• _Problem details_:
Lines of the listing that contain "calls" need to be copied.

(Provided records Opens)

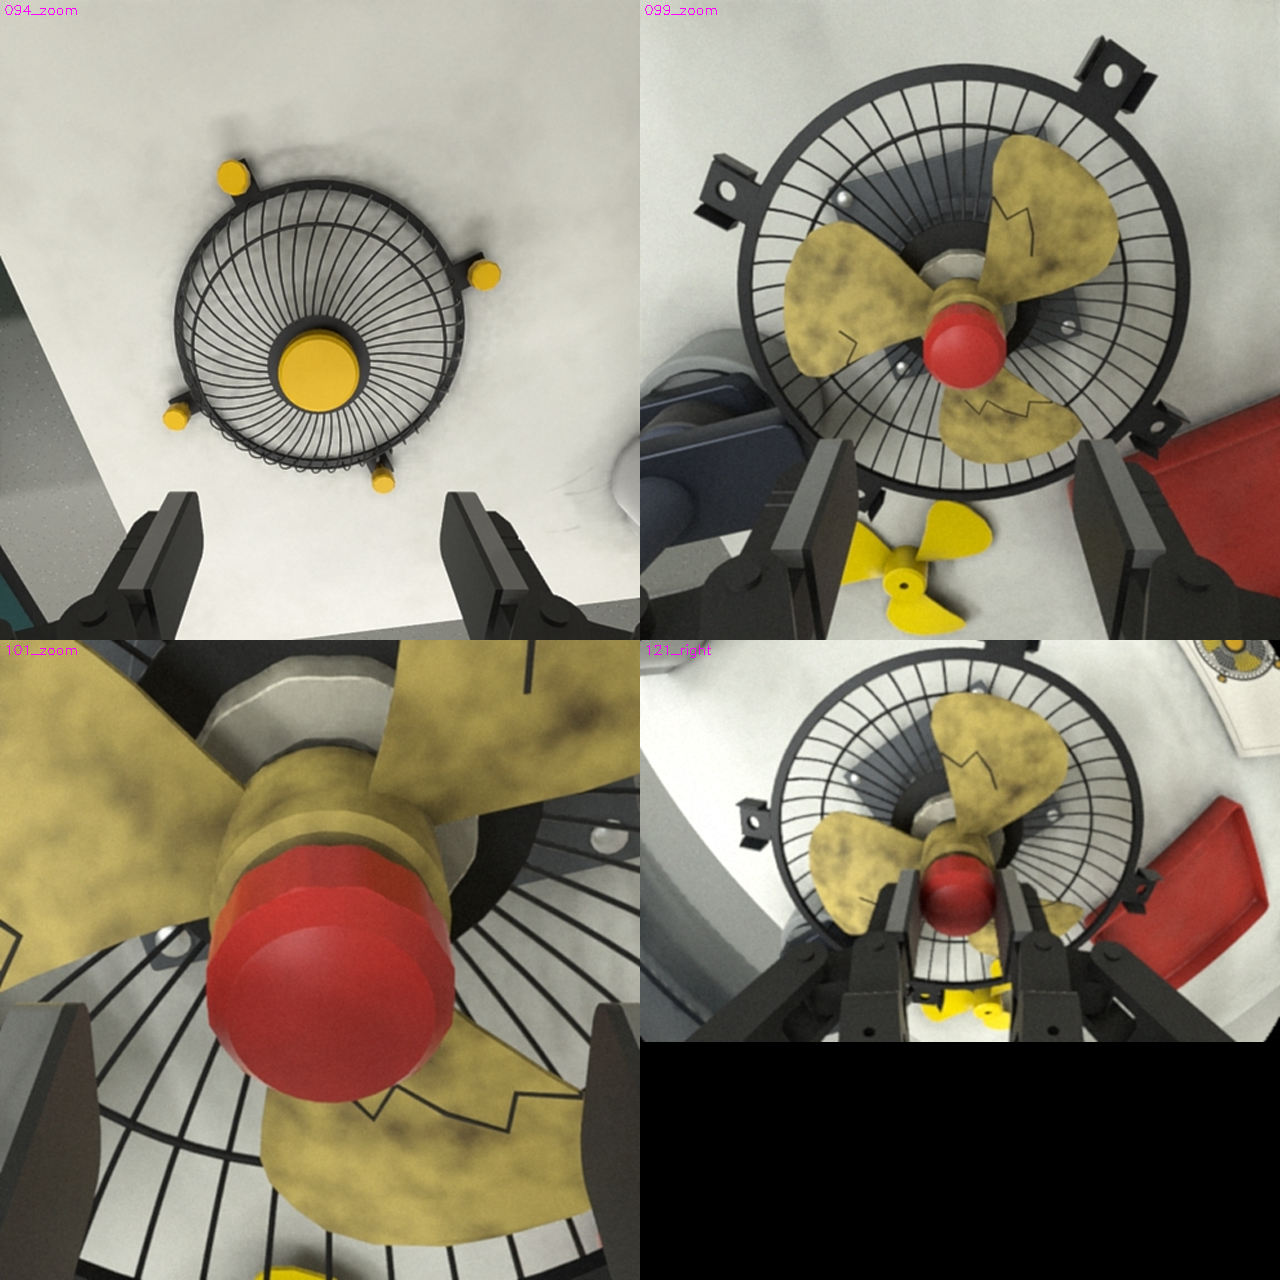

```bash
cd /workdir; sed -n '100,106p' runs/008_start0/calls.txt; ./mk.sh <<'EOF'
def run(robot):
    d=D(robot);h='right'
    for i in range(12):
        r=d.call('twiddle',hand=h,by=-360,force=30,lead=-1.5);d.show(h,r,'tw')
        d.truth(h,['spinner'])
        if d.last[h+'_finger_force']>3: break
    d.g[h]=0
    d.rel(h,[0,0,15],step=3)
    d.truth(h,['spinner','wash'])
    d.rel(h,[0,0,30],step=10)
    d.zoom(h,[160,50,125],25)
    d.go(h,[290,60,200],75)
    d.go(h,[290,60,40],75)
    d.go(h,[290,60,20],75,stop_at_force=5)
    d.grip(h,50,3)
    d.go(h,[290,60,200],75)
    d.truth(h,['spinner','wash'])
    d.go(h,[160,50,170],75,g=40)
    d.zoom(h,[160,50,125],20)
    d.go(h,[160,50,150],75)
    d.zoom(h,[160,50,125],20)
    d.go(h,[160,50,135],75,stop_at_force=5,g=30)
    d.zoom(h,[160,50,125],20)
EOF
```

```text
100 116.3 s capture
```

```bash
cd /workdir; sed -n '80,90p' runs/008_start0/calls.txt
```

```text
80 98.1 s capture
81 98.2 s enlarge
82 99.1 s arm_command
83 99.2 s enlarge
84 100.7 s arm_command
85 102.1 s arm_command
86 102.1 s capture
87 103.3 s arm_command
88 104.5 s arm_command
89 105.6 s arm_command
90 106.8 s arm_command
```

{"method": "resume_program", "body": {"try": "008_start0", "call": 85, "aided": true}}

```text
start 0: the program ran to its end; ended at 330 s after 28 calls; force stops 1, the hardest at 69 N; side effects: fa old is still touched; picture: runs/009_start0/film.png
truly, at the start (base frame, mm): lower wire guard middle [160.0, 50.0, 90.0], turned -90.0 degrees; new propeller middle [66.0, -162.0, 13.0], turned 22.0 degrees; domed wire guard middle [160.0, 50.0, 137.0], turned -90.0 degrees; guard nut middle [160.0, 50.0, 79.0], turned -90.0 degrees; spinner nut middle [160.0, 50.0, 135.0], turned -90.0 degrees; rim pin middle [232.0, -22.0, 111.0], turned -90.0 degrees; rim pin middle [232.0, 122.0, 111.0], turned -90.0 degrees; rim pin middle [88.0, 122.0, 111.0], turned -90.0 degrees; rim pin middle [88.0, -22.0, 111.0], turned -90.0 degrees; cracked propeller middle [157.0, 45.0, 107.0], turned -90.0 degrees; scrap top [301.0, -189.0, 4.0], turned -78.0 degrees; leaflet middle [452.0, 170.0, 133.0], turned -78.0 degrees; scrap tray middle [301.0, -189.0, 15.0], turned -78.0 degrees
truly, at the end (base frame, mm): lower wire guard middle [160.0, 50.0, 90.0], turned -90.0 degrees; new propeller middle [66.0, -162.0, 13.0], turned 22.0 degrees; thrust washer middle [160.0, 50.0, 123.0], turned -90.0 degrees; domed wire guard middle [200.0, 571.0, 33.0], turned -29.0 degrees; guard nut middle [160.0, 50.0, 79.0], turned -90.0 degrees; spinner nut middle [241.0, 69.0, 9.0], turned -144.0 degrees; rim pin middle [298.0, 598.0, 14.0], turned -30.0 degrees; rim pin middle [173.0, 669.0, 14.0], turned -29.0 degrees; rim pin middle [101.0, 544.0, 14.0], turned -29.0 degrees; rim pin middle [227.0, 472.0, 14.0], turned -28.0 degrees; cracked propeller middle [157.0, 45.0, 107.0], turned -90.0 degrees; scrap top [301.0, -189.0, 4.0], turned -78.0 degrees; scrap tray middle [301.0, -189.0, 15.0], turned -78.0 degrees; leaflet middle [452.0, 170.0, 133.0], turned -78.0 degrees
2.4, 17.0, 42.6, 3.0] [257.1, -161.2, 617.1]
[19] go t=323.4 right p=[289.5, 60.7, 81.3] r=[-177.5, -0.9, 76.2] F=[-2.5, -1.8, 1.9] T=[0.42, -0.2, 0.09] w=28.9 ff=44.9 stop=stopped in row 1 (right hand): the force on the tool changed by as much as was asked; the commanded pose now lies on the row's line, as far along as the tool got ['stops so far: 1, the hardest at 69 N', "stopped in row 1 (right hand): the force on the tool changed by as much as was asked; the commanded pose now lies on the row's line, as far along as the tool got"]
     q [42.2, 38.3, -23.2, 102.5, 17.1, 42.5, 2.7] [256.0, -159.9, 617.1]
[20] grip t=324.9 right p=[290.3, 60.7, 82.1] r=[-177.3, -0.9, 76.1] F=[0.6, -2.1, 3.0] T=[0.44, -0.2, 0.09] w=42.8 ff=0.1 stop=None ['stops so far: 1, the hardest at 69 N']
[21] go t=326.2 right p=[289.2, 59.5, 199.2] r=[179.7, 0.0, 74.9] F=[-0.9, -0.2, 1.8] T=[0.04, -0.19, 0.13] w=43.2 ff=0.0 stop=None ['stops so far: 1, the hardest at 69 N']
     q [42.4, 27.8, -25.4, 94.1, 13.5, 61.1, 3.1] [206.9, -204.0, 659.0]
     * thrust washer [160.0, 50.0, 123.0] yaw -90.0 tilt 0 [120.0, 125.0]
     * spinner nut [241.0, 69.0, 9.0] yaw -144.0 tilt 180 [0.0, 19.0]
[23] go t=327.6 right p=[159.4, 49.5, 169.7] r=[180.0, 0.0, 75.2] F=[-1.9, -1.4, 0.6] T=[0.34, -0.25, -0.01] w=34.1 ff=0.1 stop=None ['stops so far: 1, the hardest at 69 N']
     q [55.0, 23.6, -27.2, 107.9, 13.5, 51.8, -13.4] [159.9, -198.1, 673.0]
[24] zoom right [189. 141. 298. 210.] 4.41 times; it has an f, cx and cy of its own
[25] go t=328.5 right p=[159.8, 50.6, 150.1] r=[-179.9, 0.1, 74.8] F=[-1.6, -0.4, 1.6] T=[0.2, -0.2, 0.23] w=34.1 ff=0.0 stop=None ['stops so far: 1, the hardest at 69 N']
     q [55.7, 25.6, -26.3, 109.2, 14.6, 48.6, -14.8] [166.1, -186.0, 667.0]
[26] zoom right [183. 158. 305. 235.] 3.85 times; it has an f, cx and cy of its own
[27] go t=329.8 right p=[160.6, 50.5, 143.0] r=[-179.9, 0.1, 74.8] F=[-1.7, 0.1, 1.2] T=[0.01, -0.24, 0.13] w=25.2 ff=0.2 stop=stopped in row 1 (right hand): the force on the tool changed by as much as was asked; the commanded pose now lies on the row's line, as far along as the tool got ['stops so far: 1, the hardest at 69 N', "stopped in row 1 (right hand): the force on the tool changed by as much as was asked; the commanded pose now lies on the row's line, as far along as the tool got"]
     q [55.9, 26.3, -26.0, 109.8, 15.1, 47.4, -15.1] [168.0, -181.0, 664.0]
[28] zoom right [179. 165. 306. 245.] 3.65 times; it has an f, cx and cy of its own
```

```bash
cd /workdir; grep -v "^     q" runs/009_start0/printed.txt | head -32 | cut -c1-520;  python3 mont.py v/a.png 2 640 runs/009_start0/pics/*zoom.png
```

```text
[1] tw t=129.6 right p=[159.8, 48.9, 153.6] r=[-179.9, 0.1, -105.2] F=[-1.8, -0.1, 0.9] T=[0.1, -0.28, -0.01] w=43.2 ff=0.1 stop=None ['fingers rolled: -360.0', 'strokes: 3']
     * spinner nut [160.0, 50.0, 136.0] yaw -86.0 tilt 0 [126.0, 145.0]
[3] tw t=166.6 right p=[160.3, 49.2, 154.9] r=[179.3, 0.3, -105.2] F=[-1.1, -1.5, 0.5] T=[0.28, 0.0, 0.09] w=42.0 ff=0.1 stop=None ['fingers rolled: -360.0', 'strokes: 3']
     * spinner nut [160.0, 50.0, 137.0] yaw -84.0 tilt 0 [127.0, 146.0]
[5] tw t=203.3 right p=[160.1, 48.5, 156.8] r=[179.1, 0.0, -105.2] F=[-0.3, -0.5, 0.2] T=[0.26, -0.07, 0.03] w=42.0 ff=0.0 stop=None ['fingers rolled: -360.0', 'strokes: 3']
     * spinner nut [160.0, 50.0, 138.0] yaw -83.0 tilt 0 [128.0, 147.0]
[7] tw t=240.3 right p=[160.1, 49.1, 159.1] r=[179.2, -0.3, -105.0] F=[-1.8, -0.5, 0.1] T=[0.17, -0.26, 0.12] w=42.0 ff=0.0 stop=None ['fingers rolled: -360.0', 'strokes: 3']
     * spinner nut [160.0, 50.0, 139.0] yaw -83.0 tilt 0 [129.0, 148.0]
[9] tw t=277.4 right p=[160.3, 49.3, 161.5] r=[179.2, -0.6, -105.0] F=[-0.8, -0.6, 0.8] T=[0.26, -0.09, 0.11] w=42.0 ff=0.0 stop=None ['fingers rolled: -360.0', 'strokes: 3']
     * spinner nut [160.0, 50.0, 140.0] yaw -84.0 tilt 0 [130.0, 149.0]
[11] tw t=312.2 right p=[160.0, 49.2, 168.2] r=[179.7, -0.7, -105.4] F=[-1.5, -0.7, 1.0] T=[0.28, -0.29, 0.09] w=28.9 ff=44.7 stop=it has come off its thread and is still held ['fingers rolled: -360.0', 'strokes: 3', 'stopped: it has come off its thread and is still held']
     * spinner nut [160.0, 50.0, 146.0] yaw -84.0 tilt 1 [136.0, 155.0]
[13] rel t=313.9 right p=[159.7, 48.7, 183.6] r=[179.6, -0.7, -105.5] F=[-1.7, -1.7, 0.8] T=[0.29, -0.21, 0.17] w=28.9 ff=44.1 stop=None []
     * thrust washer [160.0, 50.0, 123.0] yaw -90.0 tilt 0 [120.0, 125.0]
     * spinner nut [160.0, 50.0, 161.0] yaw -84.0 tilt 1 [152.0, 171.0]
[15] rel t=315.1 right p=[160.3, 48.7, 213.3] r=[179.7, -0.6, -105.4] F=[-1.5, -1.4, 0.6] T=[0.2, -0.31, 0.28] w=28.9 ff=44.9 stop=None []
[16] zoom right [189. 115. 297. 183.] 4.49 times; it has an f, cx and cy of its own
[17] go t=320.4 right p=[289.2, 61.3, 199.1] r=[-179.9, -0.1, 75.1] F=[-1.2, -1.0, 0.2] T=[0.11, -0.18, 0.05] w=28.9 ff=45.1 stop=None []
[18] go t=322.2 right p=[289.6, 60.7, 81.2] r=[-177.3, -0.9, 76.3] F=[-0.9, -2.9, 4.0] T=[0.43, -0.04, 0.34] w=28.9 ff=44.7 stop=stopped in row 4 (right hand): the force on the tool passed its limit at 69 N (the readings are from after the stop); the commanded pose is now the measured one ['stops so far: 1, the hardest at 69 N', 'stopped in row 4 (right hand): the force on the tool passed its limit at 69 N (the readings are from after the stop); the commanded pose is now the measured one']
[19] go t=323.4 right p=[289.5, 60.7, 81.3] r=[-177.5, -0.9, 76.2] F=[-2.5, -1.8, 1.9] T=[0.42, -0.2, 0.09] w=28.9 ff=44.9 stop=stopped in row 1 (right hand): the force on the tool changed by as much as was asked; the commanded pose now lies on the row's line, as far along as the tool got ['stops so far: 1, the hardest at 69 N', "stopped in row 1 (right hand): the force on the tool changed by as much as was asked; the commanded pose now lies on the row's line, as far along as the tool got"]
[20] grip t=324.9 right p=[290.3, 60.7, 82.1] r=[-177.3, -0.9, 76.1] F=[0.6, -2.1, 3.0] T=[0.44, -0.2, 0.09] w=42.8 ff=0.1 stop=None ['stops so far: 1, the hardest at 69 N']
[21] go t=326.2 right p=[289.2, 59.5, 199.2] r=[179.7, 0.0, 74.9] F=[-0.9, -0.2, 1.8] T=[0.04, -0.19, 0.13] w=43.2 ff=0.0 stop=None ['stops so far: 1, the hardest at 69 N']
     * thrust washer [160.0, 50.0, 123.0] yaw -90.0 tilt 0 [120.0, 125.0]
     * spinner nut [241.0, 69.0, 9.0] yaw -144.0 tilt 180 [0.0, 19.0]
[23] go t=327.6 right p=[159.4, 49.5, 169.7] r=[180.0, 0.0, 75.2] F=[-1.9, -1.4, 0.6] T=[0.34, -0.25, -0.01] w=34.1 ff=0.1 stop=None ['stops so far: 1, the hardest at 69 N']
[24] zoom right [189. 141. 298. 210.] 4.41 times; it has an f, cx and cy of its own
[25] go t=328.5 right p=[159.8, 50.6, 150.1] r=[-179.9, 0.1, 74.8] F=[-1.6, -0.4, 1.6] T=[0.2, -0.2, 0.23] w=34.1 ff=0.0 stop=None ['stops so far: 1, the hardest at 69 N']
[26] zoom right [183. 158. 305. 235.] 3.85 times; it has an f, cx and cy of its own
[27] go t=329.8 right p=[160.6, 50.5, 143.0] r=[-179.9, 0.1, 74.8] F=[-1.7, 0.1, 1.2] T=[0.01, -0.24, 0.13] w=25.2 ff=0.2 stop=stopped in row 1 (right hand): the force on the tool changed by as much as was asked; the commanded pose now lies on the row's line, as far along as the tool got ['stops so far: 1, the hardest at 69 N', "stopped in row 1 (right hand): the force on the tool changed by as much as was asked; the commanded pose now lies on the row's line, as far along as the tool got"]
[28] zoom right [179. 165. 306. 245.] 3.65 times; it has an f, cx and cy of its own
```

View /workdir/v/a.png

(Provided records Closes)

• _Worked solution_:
cd /workdir; sed -n '100,106p' runs/008_start0/calls.txt; ./mk.sh <<'EOF'
cd /workdir; sed -n '80,90p' runs/008_start0/calls.txt
start 0: the program ran to its end; ended at 330 s after 28 calls; force stops 1, the hardest at 69 N; side effects: fa old is still touched; picture: runs/009_start0/film.png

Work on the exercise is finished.